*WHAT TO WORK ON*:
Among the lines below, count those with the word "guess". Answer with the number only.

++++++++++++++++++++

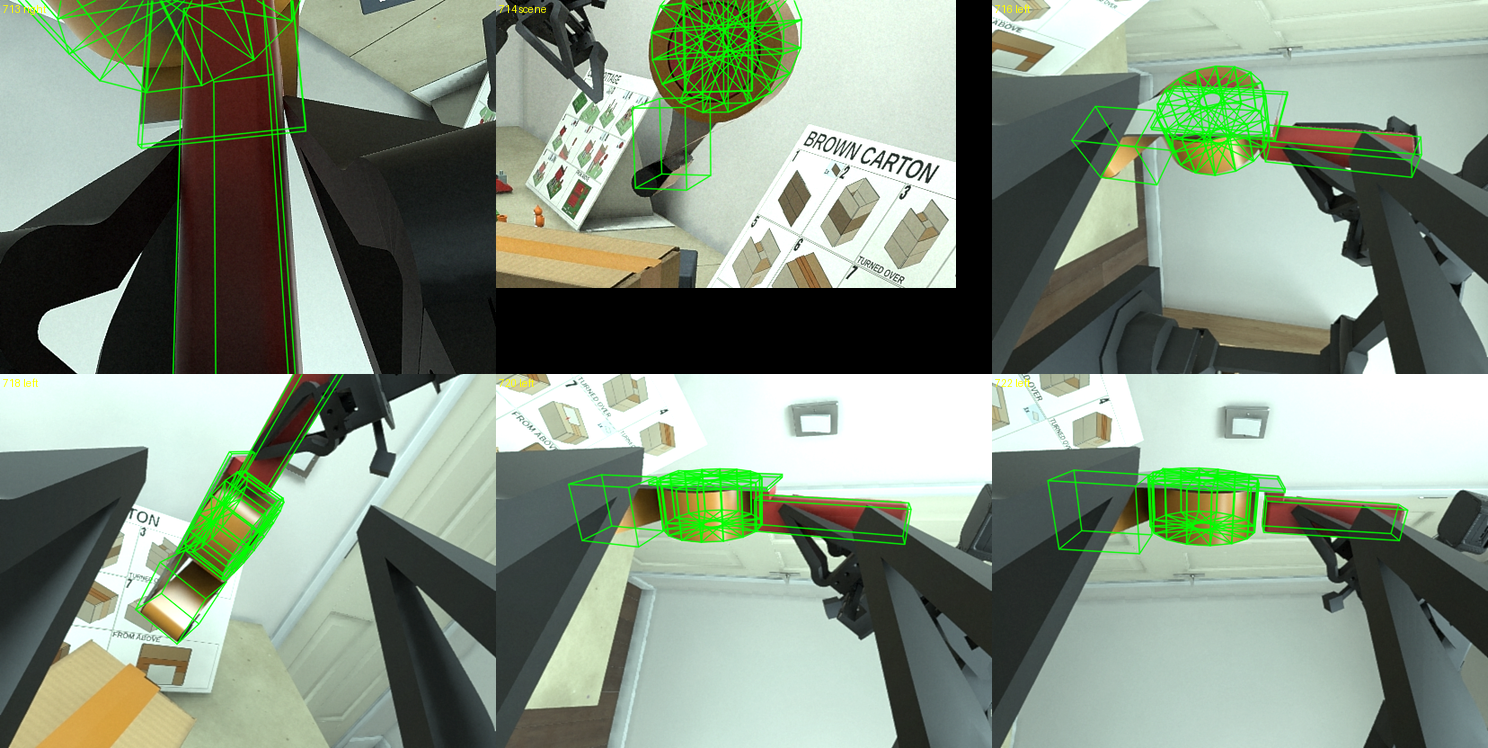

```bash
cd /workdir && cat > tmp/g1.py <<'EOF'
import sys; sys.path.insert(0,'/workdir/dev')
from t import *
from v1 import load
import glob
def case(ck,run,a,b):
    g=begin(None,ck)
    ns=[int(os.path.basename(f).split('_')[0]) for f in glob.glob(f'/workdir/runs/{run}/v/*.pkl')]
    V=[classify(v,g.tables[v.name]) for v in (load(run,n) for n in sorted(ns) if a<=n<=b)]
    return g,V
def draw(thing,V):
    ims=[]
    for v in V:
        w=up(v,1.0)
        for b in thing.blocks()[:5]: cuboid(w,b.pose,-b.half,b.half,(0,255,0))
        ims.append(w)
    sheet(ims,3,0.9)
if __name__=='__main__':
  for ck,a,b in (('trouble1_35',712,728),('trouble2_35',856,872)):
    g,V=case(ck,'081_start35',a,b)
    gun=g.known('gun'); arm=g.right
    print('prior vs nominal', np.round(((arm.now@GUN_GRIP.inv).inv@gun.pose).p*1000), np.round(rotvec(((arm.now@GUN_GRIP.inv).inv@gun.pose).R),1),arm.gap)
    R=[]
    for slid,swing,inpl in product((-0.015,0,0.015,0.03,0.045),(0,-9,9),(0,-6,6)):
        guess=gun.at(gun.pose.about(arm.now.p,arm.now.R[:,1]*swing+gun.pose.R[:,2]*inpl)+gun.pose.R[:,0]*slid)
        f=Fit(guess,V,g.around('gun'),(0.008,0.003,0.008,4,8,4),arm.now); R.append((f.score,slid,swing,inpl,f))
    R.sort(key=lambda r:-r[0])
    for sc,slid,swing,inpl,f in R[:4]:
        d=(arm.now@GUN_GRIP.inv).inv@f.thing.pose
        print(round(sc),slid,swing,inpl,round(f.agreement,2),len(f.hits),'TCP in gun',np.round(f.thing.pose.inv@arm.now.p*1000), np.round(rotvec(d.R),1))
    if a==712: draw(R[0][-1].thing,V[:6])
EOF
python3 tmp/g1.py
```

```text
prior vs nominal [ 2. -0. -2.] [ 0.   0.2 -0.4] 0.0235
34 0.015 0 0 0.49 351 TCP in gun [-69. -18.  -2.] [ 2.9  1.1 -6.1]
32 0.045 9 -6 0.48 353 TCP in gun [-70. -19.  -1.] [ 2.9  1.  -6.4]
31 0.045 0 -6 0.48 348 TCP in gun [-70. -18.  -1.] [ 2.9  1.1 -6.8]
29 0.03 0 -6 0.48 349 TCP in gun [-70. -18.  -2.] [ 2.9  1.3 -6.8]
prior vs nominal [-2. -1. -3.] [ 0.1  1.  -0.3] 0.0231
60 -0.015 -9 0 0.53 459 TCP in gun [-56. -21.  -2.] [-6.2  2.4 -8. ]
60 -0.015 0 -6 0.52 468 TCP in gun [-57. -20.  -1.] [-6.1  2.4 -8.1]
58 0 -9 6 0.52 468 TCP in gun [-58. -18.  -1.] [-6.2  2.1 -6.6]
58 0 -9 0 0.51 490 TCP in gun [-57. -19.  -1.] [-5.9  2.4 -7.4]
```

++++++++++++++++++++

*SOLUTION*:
2